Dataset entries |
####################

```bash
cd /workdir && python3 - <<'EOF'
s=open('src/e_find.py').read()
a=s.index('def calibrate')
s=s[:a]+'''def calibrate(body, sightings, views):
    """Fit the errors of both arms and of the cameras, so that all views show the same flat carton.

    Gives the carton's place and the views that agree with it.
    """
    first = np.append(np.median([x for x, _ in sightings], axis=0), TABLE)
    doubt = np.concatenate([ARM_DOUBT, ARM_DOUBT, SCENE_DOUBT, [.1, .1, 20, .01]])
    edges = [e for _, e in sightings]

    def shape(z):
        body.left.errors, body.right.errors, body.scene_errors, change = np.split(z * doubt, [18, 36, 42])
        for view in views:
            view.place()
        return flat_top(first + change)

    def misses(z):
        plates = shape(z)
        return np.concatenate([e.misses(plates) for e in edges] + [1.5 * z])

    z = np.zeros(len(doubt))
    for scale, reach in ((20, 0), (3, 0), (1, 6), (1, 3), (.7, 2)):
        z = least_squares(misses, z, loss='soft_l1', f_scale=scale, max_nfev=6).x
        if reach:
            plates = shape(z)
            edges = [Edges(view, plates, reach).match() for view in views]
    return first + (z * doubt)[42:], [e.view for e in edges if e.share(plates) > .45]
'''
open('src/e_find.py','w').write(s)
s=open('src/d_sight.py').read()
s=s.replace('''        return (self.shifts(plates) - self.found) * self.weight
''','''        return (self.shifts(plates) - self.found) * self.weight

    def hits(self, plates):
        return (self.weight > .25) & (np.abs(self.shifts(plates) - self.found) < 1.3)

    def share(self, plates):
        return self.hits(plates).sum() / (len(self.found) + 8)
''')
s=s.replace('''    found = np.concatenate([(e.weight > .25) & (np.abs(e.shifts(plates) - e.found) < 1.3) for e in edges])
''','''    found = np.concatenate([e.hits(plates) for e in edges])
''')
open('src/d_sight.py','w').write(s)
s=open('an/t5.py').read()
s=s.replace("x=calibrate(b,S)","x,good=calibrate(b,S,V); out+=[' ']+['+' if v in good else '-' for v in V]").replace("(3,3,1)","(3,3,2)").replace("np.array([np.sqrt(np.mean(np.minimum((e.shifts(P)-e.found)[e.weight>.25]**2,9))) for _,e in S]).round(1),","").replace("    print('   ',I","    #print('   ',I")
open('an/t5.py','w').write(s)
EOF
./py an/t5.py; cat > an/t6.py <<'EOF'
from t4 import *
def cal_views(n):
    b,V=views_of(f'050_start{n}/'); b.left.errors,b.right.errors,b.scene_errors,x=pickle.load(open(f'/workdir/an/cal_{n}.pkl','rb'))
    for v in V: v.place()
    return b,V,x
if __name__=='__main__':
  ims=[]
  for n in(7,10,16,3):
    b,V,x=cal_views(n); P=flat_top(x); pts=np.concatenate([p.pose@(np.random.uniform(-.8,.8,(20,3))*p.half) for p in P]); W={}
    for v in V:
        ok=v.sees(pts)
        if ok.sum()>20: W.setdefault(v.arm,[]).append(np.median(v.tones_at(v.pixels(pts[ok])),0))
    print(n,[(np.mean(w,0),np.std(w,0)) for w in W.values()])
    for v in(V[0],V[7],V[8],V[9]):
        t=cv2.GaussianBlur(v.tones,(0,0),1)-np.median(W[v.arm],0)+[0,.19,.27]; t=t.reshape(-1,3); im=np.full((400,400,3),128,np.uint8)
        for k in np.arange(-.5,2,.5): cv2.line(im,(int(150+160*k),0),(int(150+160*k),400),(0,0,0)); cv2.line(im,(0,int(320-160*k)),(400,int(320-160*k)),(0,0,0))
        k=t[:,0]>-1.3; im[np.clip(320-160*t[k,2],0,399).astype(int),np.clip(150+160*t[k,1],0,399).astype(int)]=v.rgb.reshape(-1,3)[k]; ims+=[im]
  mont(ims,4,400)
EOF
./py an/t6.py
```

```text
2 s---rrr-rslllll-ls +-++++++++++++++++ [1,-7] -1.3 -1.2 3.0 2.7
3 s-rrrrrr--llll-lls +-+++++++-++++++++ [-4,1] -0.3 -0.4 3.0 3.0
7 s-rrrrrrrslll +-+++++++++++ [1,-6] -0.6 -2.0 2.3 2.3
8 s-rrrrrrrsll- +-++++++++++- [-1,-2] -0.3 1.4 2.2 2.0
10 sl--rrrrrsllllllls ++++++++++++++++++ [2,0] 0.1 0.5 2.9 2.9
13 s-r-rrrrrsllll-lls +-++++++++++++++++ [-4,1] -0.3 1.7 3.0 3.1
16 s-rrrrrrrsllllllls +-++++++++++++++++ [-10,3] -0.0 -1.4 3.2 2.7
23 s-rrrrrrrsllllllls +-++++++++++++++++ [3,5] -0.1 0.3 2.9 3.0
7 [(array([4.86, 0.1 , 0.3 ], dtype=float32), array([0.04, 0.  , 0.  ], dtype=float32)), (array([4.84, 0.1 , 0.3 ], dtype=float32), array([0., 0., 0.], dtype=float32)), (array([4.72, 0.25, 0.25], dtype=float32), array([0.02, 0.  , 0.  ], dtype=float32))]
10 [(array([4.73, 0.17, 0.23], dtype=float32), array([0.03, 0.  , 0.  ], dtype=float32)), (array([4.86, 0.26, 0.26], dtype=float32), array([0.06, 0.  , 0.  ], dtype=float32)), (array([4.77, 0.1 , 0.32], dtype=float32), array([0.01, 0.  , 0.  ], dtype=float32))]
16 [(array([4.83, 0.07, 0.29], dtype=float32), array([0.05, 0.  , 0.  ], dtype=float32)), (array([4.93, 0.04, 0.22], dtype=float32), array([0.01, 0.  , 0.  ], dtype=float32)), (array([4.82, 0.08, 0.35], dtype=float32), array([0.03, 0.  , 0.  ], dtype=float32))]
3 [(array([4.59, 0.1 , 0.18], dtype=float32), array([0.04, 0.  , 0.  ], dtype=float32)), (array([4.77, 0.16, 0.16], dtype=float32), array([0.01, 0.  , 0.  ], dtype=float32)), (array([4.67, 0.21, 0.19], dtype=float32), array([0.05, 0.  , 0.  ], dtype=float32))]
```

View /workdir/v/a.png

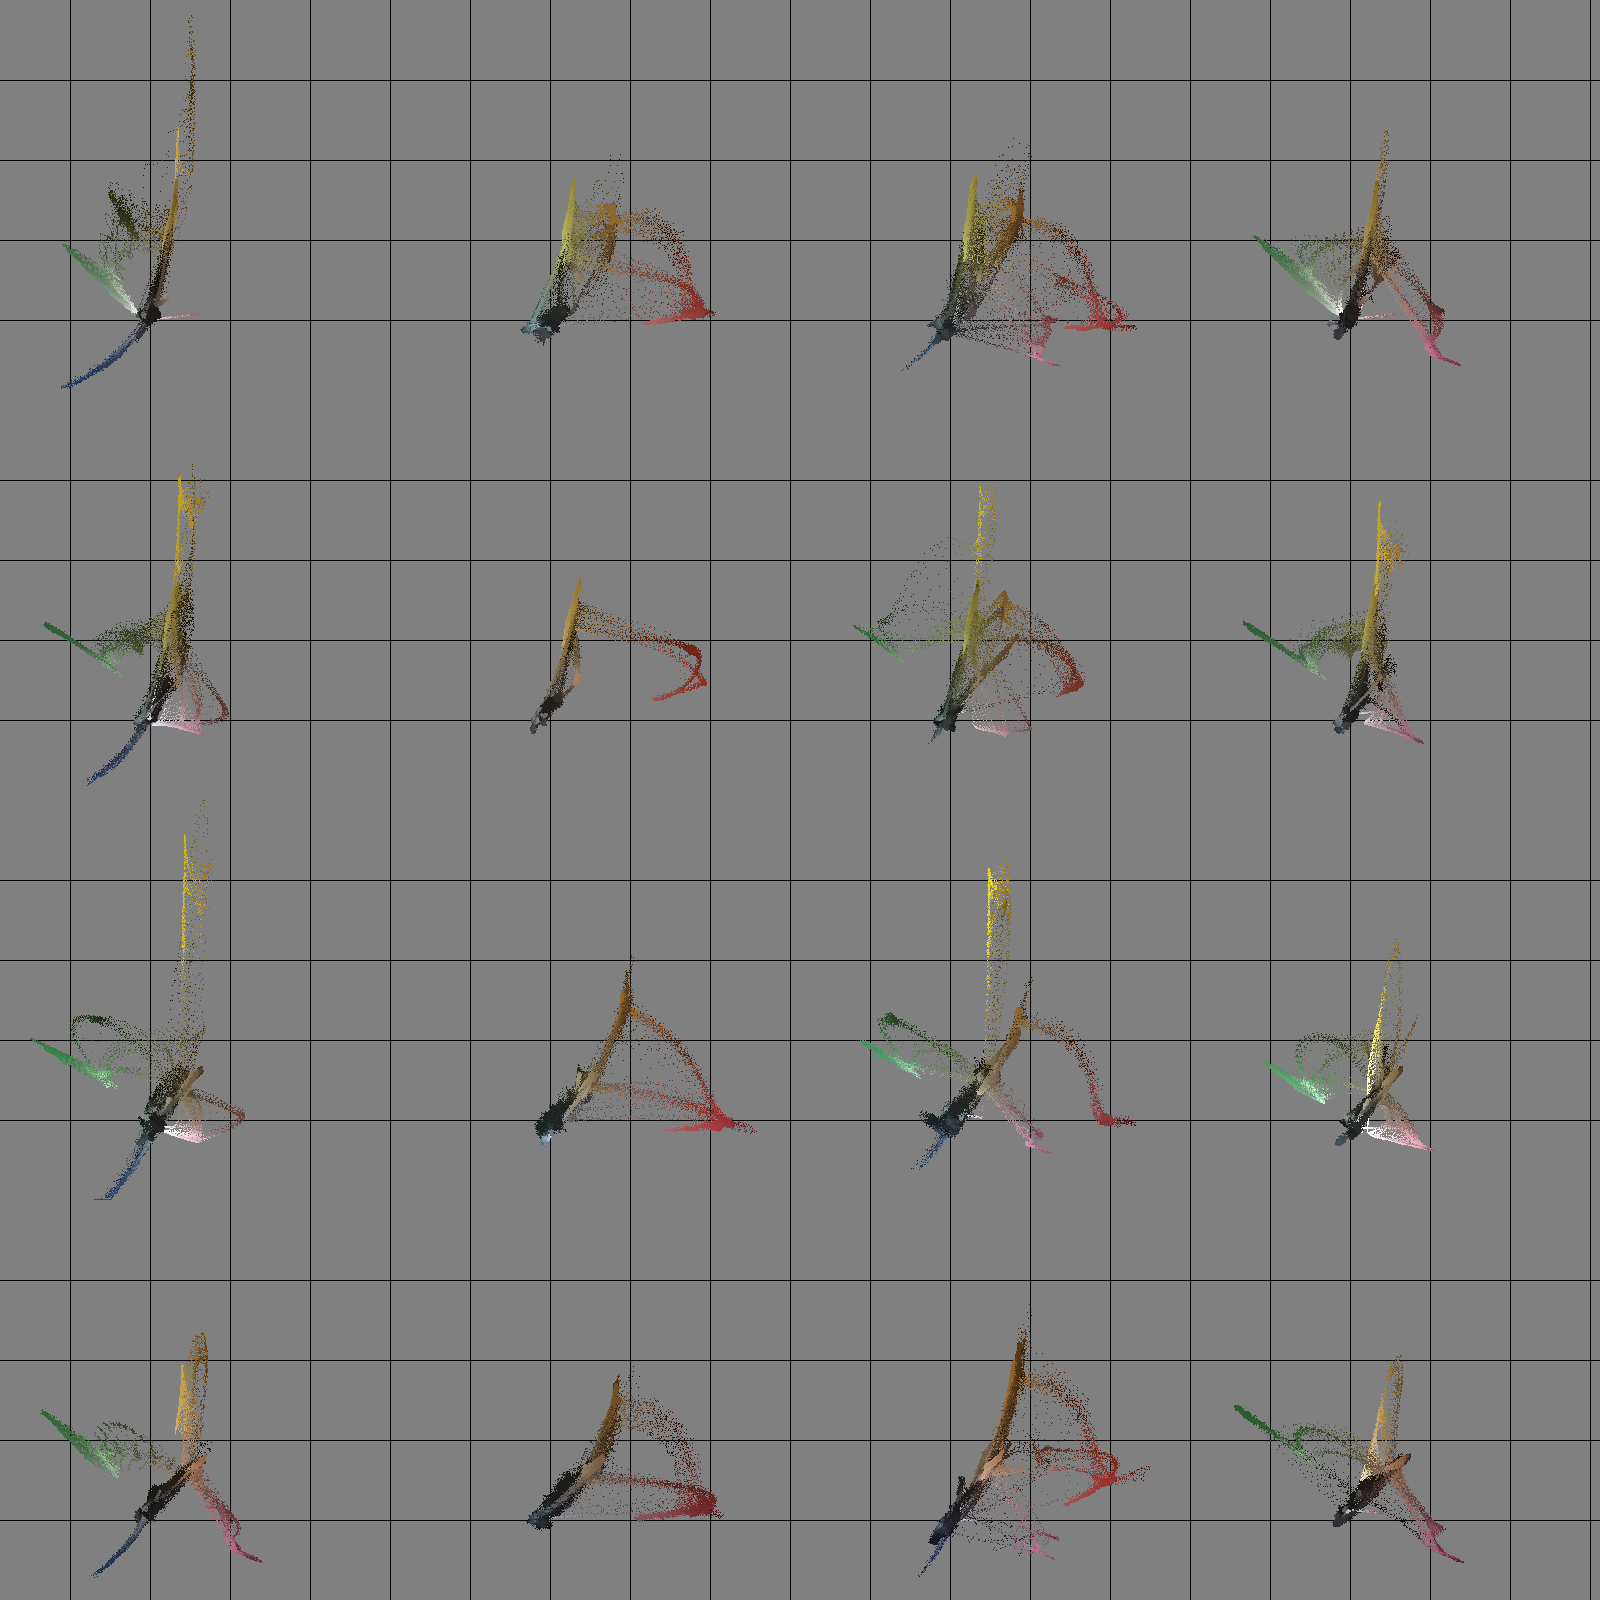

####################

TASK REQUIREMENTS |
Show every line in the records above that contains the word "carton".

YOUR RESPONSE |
    """Fit the errors of both arms and of the cameras, so that all views show the same flat carton.
    Gives the carton's place and the views that agree with it.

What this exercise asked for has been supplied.